US Marijuana Party

Tuesday, September 27, 2005

Rethinking the war on drugs

By John Simpson
BBC world affairs editor

The drugs business offers one of the best returns on investment of any commodity on earth. It operates according to the pure, undistorted laws of the market.

And its greatest, though unconscious, supporters have been the governments of the European Union and the United States.

A few years ago I went with a camera crew to a frightening little drugs town in north-eastern Peru, where the farmers mostly grew coca.

I assumed they would be violent and aggressive. Not at all: they were the ones who were scared.

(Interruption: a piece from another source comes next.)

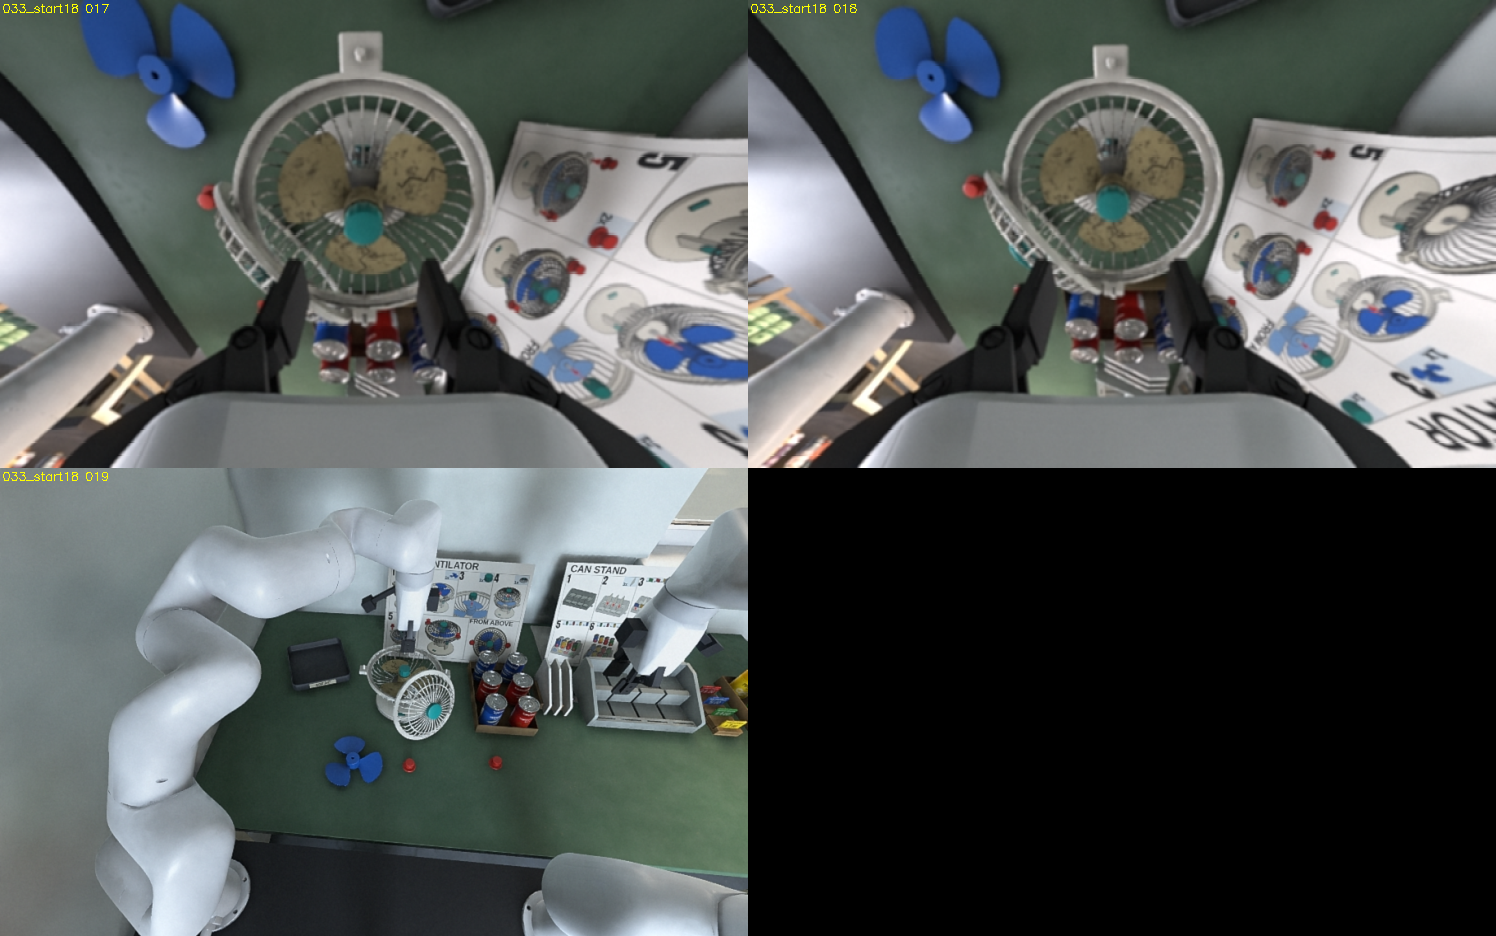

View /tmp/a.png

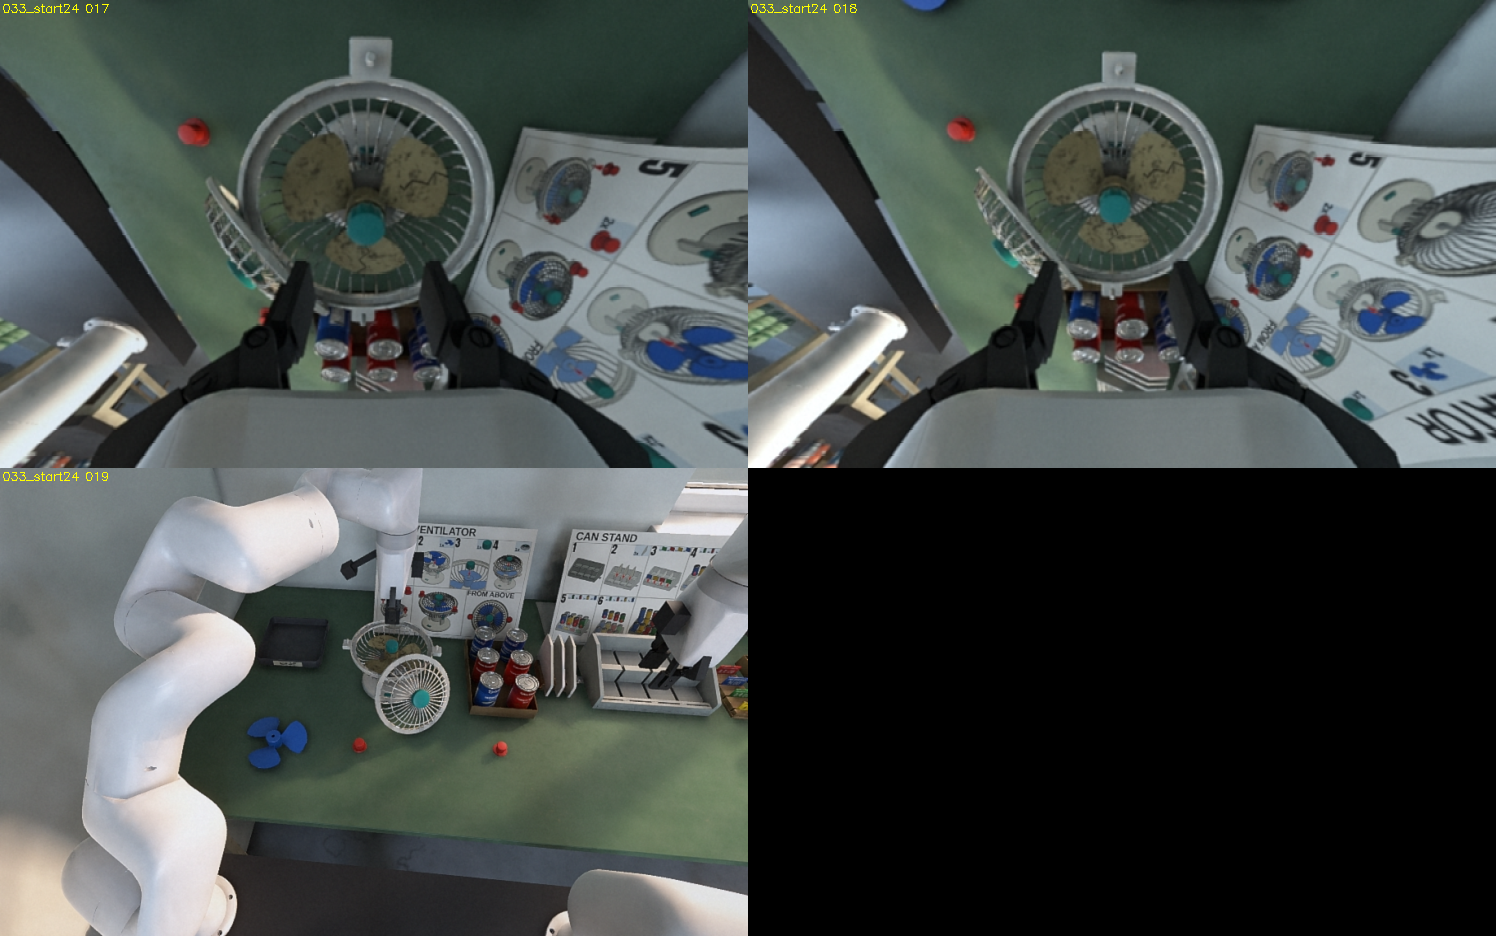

Every week or so gangs of armed, drugged-out tracateros, or buyers, would erupt into the town, forcing the growers to sell their coca paste to them at rock-bottom prices.

"So," I asked, "Why don't you simply grow something that won't get you into trouble? Maize, or wheat, or something?"

As it happened, we were close to a little shop. The chief spokesmen of the coca growers took me by the arm and led me inside.

There were all sorts of foods and vegetables for sale, mostly imported from the United States or the EU.

He told me how much each item cost; it was clear that every one of them had been dumped on the market at a fraction of its real value.

"We're just poor peasants," he said.

"We can't compete. We can't afford to grow these things so cheaply."

The only commodity they could grow which wasn't fiercely undercut by the artificially cheap produce of Europe and America was coca.